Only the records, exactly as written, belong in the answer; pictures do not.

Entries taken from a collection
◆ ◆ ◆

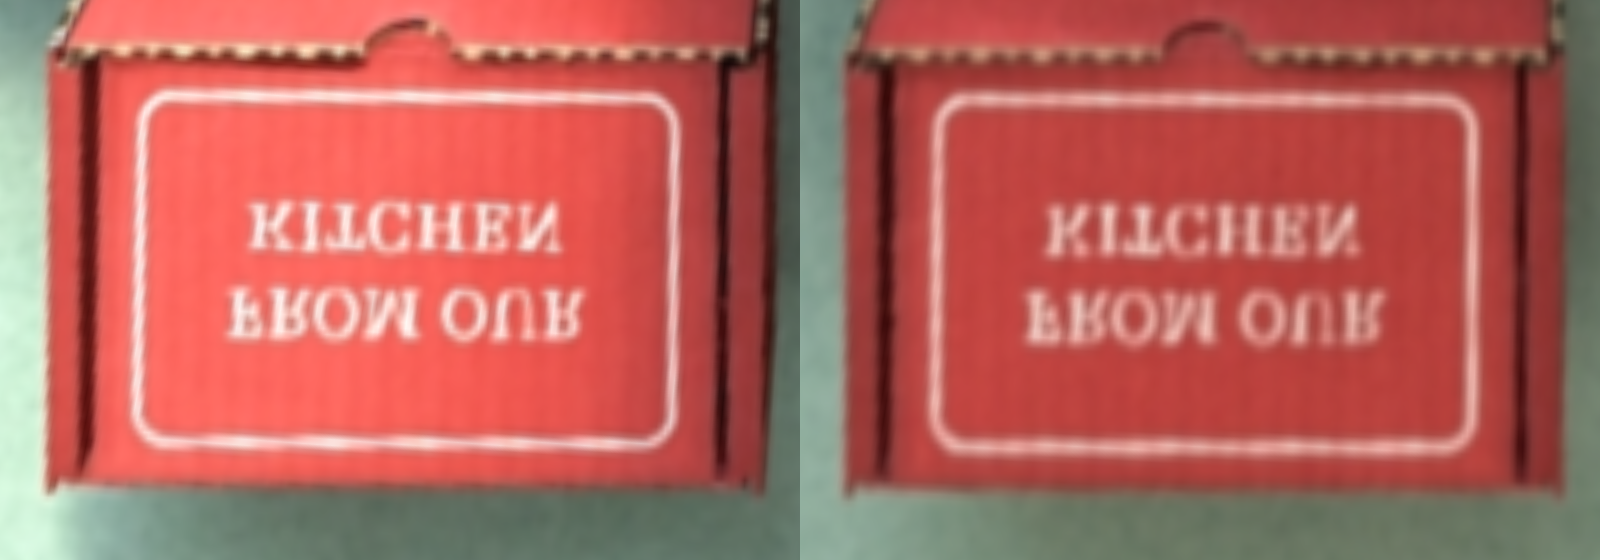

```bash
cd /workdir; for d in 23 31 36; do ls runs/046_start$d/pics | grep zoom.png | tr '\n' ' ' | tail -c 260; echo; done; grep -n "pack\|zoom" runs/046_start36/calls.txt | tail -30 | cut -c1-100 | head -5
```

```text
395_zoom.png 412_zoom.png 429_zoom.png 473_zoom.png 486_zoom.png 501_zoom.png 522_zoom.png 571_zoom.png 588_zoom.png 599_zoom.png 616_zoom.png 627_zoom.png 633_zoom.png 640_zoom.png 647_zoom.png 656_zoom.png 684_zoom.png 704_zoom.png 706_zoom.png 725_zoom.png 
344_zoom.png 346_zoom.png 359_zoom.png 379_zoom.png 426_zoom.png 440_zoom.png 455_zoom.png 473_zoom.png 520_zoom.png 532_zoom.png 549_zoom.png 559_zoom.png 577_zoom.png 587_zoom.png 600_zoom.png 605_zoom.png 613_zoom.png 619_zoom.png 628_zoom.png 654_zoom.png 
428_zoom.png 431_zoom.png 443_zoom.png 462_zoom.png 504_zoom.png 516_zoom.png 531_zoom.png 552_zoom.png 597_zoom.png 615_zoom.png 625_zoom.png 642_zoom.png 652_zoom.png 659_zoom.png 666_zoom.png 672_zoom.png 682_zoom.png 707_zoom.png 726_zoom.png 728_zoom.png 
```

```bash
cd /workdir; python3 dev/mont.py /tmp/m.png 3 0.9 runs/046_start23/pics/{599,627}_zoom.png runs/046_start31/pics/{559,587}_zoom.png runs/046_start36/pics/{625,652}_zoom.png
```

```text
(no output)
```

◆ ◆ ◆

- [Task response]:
```bash
cd /workdir; for d in 23 31 36; do ls runs/046_start$d/pics | grep zoom.png | tr '\n' ' ' | tail -c 260; echo; done; grep -n "pack\|zoom" runs/046_start36/calls.txt | tail -30 | cut -c1-100 | head -5
```

```text
395_zoom.png 412_zoom.png 429_zoom.png 473_zoom.png 486_zoom.png 501_zoom.png 522_zoom.png 571_zoom.png 588_zoom.png 599_zoom.png 616_zoom.png 627_zoom.png 633_zoom.png 640_zoom.png 647_zoom.png 656_zoom.png 684_zoom.png 704_zoom.png 706_zoom.png 725_zoom.png 
344_zoom.png 346_zoom.png 359_zoom.png 379_zoom.png 426_zoom.png 440_zoom.png 455_zoom.png 473_zoom.png 520_zoom.png 532_zoom.png 549_zoom.png 559_zoom.png 577_zoom.png 587_zoom.png 600_zoom.png 605_zoom.png 613_zoom.png 619_zoom.png 628_zoom.png 654_zoom.png 
428_zoom.png 431_zoom.png 443_zoom.png 462_zoom.png 504_zoom.png 516_zoom.png 531_zoom.png 552_zoom.png 597_zoom.png 615_zoom.png 625_zoom.png 642_zoom.png 652_zoom.png 659_zoom.png 666_zoom.png 672_zoom.png 682_zoom.png 707_zoom.png 726_zoom.png 728_zoom.png 
```

```bash
cd /workdir; python3 dev/mont.py /tmp/m.png 3 0.9 runs/046_start23/pics/{599,627}_zoom.png runs/046_start31/pics/{559,587}_zoom.png runs/046_start36/pics/{625,652}_zoom.png
```

```text
(no output)
```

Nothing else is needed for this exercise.